Displaced Gifts seminar on Thu 30 Nov

On Thursday 30 November, WasteMatters (ERC) and The Meanings and Workings of the Gift (Kone Foundation) are organising the seminar Displaced Gifts, in collaboration with the Relational Studies Hub (RS Hub). The event takes place between 11:00 and 13:30 at the City centre campus of Tampere University, in room Linna K118.

Warmly welcome!

Displaced Gifts

We all give and receive gifts and tend to think of the rituals of gift exchange as both ubiquitous and pleasing. But what happens when the usual traffic of the modern gift from the shop to the household becomes disrupted? If, for example, the gift comes directly from the bin or dumpster starting a new lifecycle? Or if we imagine an even more radical displacement by locating the gift on the intracorporeal rather than extracorporeal level – for example, thinking of a virus as a gift entangled with our body without being intentionally given or received? Finally, we ask in the event how inter- and meta-disciplinary displacements (between anthropology and biophilosophy, gift studies and waste studies, or between scholarship and art) may disrupt conventions and taken-for-granted modes of gift theory as well as academic knowledge production.

In the event, we will have four presentations followed by a Q&A and a general discussion:

Olli Pyyhtinen: Displacements between gift, poison, and waste: bringing art and scholarship into dialogue 

Alexandra Urakova: No-Free Gift? Displacement, Dispossession, and Givenness of Waste in the Toy World

Francisco Martinez: Gifts in the Shadows: Offerings Stored Between Past and Future

Margrit Shildrick: Viral Gifts or a Waste of Life

Bios

 

Olli Pyyhtinen is Professor of Sociology at Tampere University and the PI of both projects. His research intersects social theory, philosophy, science and technology studies, economic sociology, and the study of art, and he is the author of for example More-than-Human Sociology (2015), The Gift and Its Paradoxes (2014), The Simmelian Legacy: A Science of Relations (2018) and Simmel and the Social (2010), and co-author of Disruptive Tourism and its Untidy Guests (2014) and Tervetuloa jäteyhteiskuntaan! (2019; ‘Welcome to the Society of Waste!’).

Alexandra Urakova, docent in North-American Studies at the University of Helsinki and visiting researcher at the Tampere University, is a literary scholar specialising in nineteenth-century American and comparative literature and cultural anthropology. Her recent publications –Dangerous Giving in Nineteenth-Century American Literature (2022) and The Dangers of Gifts from Antiquity to the Digital Age (co-edited with Tracey A. Sowerby and Tudor Sala, 2023) – explore the dark side of gift exchange in literature and beyond. Her current research focuses on the meanings of the gift in modernity and postmodernity, from insipient theories of gifting to the language of philanthropy and academic grants.

Francisco Martínez is an anthropologist dealing with contemporary issues of material culture through ethnographic experiments. Currently he works as a postdoctoral researcher at WasteMatters and convenes the Collabotary for Ethnographic Experimentation  (EASA Network). In 2018, he was awarded with the Early Career Prize of the European Association of Social Anthropologists. Francisco has published several books, including Remains of the Socviet Past in Estonia (UCL Press, 2018); Repair, Brokenness, Breakthrough (Berghahn, 2019); and Ethnographic Experiments with Artists, Designers and Boundary Objects (UCL Press, 2021).
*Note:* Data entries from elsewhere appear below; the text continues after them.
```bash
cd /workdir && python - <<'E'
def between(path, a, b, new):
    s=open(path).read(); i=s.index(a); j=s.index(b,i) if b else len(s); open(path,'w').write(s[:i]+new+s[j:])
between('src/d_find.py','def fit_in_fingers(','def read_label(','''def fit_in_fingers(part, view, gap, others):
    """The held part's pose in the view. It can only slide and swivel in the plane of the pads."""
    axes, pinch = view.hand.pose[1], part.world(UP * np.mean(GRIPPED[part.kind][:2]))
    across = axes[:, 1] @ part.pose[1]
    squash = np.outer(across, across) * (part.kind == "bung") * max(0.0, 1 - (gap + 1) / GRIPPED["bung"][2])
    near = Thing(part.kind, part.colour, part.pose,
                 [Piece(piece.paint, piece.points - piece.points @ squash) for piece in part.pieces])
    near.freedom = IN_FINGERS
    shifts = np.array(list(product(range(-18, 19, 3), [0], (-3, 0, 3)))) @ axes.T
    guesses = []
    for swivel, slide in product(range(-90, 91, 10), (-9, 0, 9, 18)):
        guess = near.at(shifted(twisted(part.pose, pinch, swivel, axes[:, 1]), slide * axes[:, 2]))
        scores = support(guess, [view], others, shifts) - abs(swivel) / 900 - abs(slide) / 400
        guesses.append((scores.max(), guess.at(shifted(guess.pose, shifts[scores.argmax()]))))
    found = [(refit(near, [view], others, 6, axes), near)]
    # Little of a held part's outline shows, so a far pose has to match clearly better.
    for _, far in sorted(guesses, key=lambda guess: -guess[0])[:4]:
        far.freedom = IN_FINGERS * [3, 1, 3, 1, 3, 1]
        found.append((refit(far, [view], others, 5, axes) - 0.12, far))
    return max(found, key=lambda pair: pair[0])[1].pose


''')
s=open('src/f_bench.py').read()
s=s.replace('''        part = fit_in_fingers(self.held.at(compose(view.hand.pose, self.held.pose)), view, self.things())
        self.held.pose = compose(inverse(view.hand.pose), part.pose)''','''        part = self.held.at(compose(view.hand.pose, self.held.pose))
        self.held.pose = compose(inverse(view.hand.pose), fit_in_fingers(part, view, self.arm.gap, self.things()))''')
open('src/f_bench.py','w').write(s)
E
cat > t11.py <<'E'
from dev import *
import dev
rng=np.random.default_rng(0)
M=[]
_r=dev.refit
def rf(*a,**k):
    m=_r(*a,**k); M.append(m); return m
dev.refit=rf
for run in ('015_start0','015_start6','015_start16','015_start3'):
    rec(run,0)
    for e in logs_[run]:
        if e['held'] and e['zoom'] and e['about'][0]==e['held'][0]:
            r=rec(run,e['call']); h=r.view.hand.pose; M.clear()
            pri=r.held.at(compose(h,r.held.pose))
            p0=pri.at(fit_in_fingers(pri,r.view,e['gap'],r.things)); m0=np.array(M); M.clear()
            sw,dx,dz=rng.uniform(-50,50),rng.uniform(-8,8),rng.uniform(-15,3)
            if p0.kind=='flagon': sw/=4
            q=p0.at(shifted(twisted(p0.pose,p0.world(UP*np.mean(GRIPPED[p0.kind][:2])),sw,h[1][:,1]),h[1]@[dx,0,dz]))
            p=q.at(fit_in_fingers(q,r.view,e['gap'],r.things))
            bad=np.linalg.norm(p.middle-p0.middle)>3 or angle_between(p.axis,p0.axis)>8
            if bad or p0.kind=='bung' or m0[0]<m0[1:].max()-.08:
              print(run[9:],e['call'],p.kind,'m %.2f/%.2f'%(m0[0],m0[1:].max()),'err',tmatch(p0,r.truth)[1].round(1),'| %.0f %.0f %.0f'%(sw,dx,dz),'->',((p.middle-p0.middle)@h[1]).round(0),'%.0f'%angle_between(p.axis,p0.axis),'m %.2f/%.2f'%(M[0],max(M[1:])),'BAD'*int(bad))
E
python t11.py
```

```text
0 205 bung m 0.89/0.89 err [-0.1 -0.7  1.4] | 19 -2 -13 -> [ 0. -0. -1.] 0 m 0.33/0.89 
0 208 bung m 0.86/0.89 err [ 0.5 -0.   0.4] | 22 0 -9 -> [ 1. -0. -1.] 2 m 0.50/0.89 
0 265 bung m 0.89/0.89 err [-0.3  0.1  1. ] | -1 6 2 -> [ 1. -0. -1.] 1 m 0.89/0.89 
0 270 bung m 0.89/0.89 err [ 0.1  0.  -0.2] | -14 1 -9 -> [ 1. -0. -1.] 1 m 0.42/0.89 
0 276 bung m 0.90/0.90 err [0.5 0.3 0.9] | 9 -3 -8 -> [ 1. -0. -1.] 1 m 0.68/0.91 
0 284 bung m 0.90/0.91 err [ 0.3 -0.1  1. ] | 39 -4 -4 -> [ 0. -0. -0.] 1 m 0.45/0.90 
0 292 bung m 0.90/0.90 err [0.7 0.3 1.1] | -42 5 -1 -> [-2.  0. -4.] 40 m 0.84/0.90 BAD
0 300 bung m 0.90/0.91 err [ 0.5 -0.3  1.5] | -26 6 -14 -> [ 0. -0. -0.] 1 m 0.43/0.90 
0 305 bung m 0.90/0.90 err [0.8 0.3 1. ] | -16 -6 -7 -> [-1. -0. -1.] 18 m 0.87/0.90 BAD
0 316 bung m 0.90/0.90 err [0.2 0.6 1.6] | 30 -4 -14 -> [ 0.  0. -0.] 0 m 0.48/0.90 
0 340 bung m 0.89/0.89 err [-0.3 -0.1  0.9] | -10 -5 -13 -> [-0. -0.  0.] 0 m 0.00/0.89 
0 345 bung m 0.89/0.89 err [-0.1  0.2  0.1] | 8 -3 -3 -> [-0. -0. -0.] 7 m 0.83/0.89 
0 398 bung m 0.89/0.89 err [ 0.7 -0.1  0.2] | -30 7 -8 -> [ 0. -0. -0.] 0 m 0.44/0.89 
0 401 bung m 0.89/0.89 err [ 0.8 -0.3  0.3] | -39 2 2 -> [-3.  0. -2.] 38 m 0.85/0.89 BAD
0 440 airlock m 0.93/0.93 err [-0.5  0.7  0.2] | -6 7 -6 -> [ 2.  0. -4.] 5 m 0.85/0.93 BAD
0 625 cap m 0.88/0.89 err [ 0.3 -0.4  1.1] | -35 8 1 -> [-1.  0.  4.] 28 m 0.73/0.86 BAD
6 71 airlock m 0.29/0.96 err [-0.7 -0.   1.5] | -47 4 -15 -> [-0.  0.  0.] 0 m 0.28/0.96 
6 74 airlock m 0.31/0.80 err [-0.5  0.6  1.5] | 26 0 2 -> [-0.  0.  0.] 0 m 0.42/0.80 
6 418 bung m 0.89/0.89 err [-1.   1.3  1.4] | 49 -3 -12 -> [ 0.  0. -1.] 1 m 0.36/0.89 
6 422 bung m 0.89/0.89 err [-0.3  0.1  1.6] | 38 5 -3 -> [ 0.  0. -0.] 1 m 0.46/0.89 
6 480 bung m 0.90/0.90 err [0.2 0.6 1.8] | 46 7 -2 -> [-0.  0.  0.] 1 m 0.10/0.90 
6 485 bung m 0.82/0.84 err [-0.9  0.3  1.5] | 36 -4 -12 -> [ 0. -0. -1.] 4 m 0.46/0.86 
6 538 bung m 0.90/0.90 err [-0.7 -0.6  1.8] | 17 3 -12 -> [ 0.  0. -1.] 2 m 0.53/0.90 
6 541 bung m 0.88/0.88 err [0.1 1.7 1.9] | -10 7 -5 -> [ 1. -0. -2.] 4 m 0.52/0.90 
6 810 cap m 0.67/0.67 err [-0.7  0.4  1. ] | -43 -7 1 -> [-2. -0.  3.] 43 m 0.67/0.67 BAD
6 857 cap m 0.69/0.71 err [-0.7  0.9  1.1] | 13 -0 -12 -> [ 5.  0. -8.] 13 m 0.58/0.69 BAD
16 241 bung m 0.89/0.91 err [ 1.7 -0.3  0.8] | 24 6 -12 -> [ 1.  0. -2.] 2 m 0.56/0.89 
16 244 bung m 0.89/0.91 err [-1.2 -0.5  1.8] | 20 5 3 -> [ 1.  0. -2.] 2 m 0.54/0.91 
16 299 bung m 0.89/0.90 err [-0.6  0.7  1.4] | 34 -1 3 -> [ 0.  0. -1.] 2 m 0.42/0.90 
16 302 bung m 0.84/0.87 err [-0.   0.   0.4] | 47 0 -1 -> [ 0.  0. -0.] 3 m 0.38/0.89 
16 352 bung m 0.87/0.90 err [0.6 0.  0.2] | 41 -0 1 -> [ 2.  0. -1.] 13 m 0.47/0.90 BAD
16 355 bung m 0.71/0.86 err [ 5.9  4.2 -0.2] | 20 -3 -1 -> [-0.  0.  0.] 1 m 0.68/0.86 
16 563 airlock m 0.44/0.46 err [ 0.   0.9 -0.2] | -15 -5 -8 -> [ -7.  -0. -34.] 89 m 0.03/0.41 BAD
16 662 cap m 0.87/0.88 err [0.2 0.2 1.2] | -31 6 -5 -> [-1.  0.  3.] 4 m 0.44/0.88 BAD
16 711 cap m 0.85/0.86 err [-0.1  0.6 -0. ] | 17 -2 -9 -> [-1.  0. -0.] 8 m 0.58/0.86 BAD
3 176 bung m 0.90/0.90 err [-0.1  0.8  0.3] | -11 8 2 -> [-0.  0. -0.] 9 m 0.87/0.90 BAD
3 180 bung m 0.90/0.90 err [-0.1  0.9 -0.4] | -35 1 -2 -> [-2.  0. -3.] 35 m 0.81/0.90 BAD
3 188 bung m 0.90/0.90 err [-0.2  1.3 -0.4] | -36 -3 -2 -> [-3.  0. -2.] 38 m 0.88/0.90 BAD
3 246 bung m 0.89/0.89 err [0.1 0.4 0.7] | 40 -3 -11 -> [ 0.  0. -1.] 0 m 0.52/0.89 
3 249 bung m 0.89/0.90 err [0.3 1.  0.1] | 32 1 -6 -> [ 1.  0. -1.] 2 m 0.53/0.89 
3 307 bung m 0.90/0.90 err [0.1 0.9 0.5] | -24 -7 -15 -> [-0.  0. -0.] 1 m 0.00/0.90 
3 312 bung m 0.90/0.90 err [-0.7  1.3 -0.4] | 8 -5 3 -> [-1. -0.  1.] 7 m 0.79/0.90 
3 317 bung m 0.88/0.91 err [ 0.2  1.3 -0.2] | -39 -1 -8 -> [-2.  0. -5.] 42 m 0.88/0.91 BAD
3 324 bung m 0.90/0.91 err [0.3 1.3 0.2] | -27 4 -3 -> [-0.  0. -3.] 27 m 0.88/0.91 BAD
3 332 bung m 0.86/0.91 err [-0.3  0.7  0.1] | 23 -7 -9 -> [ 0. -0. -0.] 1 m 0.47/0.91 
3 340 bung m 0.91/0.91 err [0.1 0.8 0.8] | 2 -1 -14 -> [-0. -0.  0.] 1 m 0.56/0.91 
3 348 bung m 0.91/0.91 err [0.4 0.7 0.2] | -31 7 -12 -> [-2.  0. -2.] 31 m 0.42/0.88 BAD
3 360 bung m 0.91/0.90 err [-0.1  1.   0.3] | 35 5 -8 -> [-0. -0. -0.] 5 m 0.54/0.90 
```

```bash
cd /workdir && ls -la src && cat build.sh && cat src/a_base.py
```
Martinez has also curated various exhibitions.

Margrit Shildrick, Guest Professor of Gender and Knowledge Production at Stockholm University, is known for her research covering postmodern feminist theory, bioethics, critical disability studies, body theory and posthumanism. Her most recent publication – Visceral Prostheses: Somatechnics and Posthuman Embodiment(2022) – traces the significance of the biophilosophical and embodied conjunction of microchimerism, immunology and corporeal anomaly. She is currently doing research for a collaborative project which addresses the gift relation as one of posthumanist entanglement, not exchange.